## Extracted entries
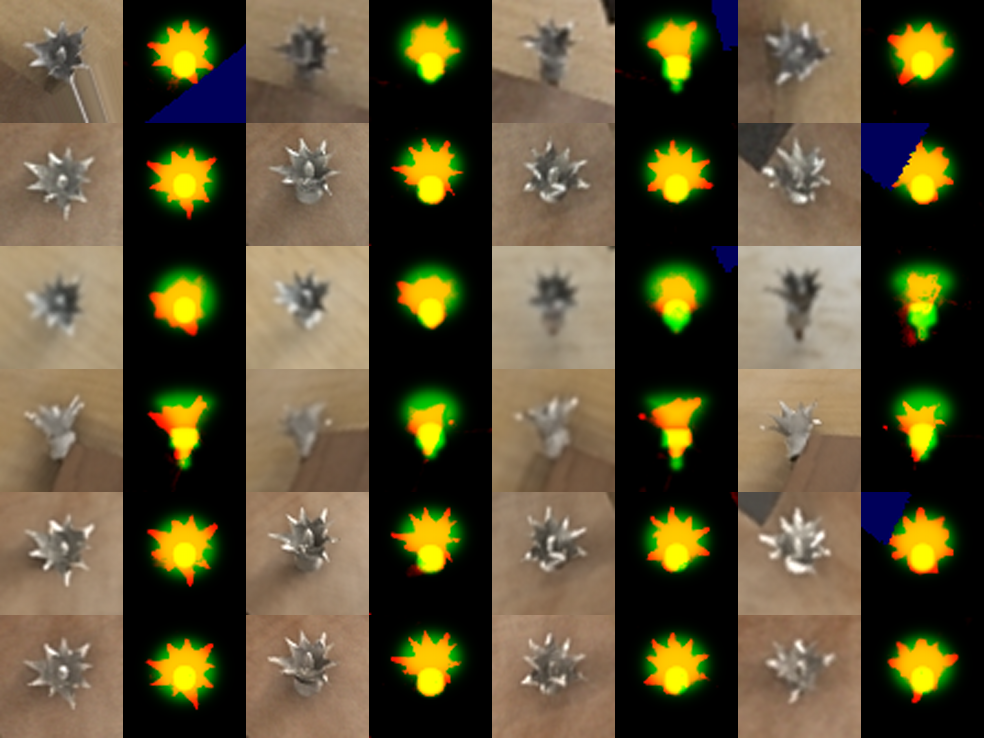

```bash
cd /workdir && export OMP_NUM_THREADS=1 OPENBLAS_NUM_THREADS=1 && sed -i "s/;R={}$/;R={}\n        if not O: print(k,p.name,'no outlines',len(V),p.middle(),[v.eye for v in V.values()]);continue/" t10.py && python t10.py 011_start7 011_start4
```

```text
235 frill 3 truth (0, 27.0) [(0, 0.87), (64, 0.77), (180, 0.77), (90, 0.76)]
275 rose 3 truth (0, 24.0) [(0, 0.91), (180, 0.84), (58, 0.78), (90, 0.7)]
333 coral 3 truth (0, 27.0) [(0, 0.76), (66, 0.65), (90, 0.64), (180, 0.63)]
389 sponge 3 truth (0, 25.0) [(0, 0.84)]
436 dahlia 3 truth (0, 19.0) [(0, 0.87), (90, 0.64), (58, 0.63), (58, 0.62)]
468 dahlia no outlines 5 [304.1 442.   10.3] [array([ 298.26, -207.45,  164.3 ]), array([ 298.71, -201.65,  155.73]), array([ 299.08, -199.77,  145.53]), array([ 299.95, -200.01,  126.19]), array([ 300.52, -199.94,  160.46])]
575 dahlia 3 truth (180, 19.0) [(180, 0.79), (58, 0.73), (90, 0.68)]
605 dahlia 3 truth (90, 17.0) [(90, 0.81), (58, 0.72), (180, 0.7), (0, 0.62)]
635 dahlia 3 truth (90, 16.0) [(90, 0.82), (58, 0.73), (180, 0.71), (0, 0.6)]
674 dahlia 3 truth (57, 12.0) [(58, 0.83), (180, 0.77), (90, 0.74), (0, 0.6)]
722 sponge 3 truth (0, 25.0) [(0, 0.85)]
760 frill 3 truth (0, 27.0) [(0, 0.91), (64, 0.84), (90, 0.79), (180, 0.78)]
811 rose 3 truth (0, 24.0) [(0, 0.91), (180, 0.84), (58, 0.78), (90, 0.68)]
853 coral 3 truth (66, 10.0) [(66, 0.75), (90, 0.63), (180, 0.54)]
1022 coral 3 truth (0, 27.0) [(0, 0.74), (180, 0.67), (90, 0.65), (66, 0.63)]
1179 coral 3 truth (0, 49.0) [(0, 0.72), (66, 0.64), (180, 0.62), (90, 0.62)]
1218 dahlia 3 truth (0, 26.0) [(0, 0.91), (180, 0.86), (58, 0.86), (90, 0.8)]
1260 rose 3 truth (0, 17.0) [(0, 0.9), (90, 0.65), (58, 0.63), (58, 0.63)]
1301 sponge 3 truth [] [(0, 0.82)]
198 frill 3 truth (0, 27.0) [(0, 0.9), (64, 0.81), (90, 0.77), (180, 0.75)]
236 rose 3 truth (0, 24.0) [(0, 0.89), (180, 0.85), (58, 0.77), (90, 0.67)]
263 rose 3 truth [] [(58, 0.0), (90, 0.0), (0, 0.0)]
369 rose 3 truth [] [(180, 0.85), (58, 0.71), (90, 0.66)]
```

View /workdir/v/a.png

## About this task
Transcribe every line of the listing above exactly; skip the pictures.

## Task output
```bash
cd /workdir && export OMP_NUM_THREADS=1 OPENBLAS_NUM_THREADS=1 && sed -i "s/;R={}$/;R={}\n        if not O: print(k,p.name,'no outlines',len(V),p.middle(),[v.eye for v in V.values()]);continue/" t10.py && python t10.py 011_start7 011_start4
```

```text
235 frill 3 truth (0, 27.0) [(0, 0.87), (64, 0.77), (180, 0.77), (90, 0.76)]
275 rose 3 truth (0, 24.0) [(0, 0.91), (180, 0.84), (58, 0.78), (90, 0.7)]
333 coral 3 truth (0, 27.0) [(0, 0.76), (66, 0.65), (90, 0.64), (180, 0.63)]
389 sponge 3 truth (0, 25.0) [(0, 0.84)]
436 dahlia 3 truth (0, 19.0) [(0, 0.87), (90, 0.64), (58, 0.63), (58, 0.62)]
468 dahlia no outlines 5 [304.1 442.   10.3] [array([ 298.26, -207.45,  164.3 ]), array([ 298.71, -201.65,  155.73]), array([ 299.08, -199.77,  145.53]), array([ 299.95, -200.01,  126.19]), array([ 300.52, -199.94,  160.46])]
575 dahlia 3 truth (180, 19.0) [(180, 0.79), (58, 0.73), (90, 0.68)]
605 dahlia 3 truth (90, 17.0) [(90, 0.81), (58, 0.72), (180, 0.7), (0, 0.62)]
635 dahlia 3 truth (90, 16.0) [(90, 0.82), (58, 0.73), (180, 0.71), (0, 0.6)]
674 dahlia 3 truth (57, 12.0) [(58, 0.83), (180, 0.77), (90, 0.74), (0, 0.6)]
722 sponge 3 truth (0, 25.0) [(0, 0.85)]
760 frill 3 truth (0, 27.0) [(0, 0.91), (64, 0.84), (90, 0.79), (180, 0.78)]
811 rose 3 truth (0, 24.0) [(0, 0.91), (180, 0.84), (58, 0.78), (90, 0.68)]
853 coral 3 truth (66, 10.0) [(66, 0.75), (90, 0.63), (180, 0.54)]
1022 coral 3 truth (0, 27.0) [(0, 0.74), (180, 0.67), (90, 0.65), (66, 0.63)]
1179 coral 3 truth (0, 49.0) [(0, 0.72), (66, 0.64), (180, 0.62), (90, 0.62)]
1218 dahlia 3 truth (0, 26.0) [(0, 0.91), (180, 0.86), (58, 0.86), (90, 0.8)]
1260 rose 3 truth (0, 17.0) [(0, 0.9), (90, 0.65), (58, 0.63), (58, 0.63)]
1301 sponge 3 truth [] [(0, 0.82)]
198 frill 3 truth (0, 27.0) [(0, 0.9), (64, 0.81), (90, 0.77), (180, 0.75)]
236 rose 3 truth (0, 24.0) [(0, 0.89), (180, 0.85), (58, 0.77), (90, 0.67)]
263 rose 3 truth [] [(58, 0.0), (90, 0.0), (0, 0.0)]
369 rose 3 truth [] [(180, 0.85), (58, 0.71), (90, 0.66)]
```

View /workdir/v/a.png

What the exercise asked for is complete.